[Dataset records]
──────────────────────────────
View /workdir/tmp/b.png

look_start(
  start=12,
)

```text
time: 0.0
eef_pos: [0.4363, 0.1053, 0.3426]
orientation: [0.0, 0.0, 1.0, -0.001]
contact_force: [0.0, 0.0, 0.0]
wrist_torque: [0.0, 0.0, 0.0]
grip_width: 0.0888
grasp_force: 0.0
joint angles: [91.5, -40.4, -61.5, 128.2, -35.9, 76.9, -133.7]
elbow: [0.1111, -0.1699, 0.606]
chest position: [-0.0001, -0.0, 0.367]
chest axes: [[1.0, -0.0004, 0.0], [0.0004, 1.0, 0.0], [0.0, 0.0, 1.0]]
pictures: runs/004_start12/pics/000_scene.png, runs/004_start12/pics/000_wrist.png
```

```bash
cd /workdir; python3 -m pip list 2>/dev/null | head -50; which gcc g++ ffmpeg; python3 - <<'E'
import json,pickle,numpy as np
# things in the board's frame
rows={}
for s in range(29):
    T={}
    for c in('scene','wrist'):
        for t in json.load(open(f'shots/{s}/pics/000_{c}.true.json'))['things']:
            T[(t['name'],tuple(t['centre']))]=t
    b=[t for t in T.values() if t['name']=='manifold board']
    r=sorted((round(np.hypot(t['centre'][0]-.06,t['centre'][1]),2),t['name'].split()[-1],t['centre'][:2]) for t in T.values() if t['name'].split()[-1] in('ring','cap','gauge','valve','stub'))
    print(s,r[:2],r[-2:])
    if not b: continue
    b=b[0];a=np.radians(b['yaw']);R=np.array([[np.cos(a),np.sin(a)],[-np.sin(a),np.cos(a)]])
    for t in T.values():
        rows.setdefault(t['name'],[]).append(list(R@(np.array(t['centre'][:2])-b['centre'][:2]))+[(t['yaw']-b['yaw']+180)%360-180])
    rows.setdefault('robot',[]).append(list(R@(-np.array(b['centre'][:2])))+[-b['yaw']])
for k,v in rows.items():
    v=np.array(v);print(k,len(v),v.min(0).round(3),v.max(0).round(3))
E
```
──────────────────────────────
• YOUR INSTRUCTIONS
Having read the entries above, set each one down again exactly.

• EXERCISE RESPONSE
View /workdir/tmp/b.png

look_start(
  start=12,
)

```text
time: 0.0
eef_pos: [0.4363, 0.1053, 0.3426]
orientation: [0.0, 0.0, 1.0, -0.001]
contact_force: [0.0, 0.0, 0.0]
wrist_torque: [0.0, 0.0, 0.0]
grip_width: 0.0888
grasp_force: 0.0
joint angles: [91.5, -40.4, -61.5, 128.2, -35.9, 76.9, -133.7]
elbow: [0.1111, -0.1699, 0.606]
chest position: [-0.0001, -0.0, 0.367]
chest axes: [[1.0, -0.0004, 0.0], [0.0004, 1.0, 0.0], [0.0, 0.0, 1.0]]
pictures: runs/004_start12/pics/000_scene.png, runs/004_start12/pics/000_wrist.png
```

```bash
cd /workdir; python3 -m pip list 2>/dev/null | head -50; which gcc g++ ffmpeg; python3 - <<'E'
import json,pickle,numpy as np
# things in the board's frame
rows={}
for s in range(29):
    T={}
    for c in('scene','wrist'):
        for t in json.load(open(f'shots/{s}/pics/000_{c}.true.json'))['things']:
            T[(t['name'],tuple(t['centre']))]=t
    b=[t for t in T.values() if t['name']=='manifold board']
    r=sorted((round(np.hypot(t['centre'][0]-.06,t['centre'][1]),2),t['name'].split()[-1],t['centre'][:2]) for t in T.values() if t['name'].split()[-1] in('ring','cap','gauge','valve','stub'))
    print(s,r[:2],r[-2:])
    if not b: continue
    b=b[0];a=np.radians(b['yaw']);R=np.array([[np.cos(a),np.sin(a)],[-np.sin(a),np.cos(a)]])
    for t in T.values():
        rows.setdefault(t['name'],[]).append(list(R@(np.array(t['centre'][:2])-b['centre'][:2]))+[(t['yaw']-b['yaw']+180)%360-180])
    rows.setdefault('robot',[]).append(list(R@(-np.array(b['centre'][:2])))+[-b['yaw']])
for k,v in rows.items():
    v=np.array(v);print(k,len(v),v.min(0).round(3),v.max(0).round(3))
E
```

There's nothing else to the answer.